The report will be sent directly to contacts in the Department of Health and also the SHMI Technical Working Group at HSCIC, with whom ScHARR developed the SHMI model.
Processing:
Five years of routine population level data will be examined. The data requested expands over a period of five years to ensure that the standardised risk model detects trends and is
consistent with that of previous studies. The stability of the model through time is essential to ensure its validity; in particular, to ensure that meaningful changes can be detected and better distinguished from noise.
Data will be drawn from HES Admitted Patient Care for non-specialist hospitals in England.

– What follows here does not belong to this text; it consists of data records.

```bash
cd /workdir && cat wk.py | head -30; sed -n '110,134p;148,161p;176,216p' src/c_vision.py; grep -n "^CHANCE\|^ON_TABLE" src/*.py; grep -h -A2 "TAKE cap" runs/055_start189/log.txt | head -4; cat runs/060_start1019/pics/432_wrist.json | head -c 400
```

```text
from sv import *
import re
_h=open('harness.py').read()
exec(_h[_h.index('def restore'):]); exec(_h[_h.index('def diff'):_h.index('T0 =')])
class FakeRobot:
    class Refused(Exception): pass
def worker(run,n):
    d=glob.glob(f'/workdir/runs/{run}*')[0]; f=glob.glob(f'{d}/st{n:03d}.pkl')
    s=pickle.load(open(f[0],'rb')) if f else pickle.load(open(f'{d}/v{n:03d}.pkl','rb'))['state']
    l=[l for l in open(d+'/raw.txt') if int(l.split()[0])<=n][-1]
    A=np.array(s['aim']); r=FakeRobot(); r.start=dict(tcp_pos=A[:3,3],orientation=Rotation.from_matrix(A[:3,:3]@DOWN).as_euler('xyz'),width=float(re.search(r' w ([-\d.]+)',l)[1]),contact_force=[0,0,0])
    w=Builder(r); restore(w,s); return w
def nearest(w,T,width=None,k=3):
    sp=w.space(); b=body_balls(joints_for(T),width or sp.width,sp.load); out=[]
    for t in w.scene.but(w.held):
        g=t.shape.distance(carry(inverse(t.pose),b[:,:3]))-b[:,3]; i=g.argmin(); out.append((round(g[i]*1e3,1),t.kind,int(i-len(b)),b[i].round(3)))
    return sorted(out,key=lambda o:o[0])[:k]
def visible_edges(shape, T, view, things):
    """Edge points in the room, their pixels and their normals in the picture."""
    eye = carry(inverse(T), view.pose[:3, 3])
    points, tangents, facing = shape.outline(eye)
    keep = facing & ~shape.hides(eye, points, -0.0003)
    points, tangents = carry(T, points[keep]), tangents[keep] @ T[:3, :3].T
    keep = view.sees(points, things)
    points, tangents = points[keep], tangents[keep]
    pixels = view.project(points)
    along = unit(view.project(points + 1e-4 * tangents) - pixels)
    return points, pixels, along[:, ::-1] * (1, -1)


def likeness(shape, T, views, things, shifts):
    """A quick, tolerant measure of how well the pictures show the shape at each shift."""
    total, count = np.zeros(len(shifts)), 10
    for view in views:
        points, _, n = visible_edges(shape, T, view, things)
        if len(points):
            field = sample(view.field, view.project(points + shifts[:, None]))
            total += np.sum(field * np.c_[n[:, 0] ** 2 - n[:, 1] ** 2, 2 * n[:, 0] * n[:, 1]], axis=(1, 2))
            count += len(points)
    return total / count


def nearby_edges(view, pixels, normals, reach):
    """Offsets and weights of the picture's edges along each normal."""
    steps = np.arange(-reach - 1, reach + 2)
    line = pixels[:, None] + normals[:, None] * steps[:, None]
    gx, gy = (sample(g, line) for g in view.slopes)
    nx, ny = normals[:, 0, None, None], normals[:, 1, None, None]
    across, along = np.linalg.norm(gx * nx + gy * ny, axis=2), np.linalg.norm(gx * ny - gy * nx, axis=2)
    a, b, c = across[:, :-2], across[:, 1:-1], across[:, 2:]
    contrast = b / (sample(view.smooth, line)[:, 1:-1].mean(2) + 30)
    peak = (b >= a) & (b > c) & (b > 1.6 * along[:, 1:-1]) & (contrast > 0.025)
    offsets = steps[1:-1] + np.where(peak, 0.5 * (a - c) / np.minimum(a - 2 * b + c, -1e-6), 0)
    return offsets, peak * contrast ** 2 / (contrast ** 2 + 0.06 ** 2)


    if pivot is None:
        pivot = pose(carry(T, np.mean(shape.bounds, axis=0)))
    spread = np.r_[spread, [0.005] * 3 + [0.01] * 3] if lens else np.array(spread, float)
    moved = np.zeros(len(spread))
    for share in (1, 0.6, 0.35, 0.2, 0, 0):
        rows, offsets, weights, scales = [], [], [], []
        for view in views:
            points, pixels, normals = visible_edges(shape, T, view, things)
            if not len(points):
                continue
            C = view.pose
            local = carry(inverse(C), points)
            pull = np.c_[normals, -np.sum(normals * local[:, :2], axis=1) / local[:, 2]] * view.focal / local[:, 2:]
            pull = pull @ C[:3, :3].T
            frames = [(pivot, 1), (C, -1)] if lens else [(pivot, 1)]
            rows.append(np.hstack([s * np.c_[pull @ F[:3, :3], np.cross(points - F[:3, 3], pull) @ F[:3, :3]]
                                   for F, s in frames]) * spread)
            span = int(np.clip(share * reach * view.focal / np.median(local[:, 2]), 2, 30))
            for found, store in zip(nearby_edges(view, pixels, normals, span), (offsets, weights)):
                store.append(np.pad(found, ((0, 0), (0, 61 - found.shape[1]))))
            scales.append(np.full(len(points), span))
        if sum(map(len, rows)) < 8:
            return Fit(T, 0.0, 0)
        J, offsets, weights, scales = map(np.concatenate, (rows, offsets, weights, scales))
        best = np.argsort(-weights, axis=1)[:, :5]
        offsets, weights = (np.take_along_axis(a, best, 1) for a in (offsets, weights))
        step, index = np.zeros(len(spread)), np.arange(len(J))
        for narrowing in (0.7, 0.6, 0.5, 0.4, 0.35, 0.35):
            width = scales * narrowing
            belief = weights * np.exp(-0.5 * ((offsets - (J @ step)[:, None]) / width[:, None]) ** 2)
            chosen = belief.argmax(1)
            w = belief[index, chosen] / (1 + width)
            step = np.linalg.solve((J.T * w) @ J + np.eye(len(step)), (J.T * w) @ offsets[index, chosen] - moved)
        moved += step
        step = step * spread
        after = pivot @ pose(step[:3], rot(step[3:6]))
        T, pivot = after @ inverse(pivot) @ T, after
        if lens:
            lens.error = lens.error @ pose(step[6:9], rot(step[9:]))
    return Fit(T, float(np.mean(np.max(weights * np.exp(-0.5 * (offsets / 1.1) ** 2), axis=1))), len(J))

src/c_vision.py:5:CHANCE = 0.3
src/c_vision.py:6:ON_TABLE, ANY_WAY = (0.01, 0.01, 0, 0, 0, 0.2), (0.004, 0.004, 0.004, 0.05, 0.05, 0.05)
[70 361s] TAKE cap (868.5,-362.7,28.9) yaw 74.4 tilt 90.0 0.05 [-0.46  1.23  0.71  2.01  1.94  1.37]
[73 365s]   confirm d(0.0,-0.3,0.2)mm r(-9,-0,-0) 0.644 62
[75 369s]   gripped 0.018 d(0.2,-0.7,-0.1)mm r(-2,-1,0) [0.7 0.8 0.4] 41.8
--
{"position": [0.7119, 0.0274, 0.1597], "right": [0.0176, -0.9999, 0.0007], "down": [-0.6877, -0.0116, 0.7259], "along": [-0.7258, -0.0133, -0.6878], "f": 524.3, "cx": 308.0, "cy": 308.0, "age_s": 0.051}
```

The processing will be undertaken within a number of stages as outlined below:
Stage 1: Secure management and analysis of hospital episode statistics (HES) for all in-patient admissions to non-specialist English hospitals.
Stage 2: Development and validation of hospital performance measures focused on patient safety, and statistical modelling to estimate the risk of adverse events (e.g. death in hospital) for every admission. Logistic regression models, using the covariates explored in the development of SHMI will be employed to estimate the risk of death (or other serious adverse event such as unexpected transfer to critical care) for each admission. Analysis of possible association between the day of the week an admission takes place and an increased risk of adverse outcome.
Stage 3: Comparison of risk adjusted event rates indicating unsafe performance between hospitals, and development of appropriate graphical methods such as funnel plots to compare casemix or risk adjusted event rates between hospitals.
Stage 4: Development of a critique of the methods to provide a clear interpretation of the results and their limitations.
Stage 5: Elaboration of a report on the findings, and potential submission to publication.
The data will be processed and analysed within a single department within the University of Sheffield, the School of Health and Related Research (ScHARR). The data will not, in any circumstances, be released to a third party, nor will it be used for commercial purposes.
The data will be accessed by a restricted number of authorised individuals within the study team. Authorisation to the specific project system folder will be given to a strictly limited number of individuals, namely the principal investigators and the statistician. All these individuals work within the same department (ScHARR) at the University of Sheffield and are subject to strict confidentiality and secure data management policies.
The data will be cleaned and analysed by the statisticians, the analysis of the dataset will be performed in line with the protocol approved by ScHARR Ethics committee, and will abide by the University’ of Sheffield’s Ethics Policy. The data will be reported to the other members the School in the form of a report detailing the aggregated results.
The project folder, containing the data, will be located in a networked PC that is username and password protected. Only specific users and specific on-site machines will be granted permission to the project folder. All access will be logged.
After the three year period the data will be destroyed under supervision of ScHARR IT staff.
The Department (School of Health and Related Research) has achieved IGTK approval level ‘satisfactory’ in order to process large routine data.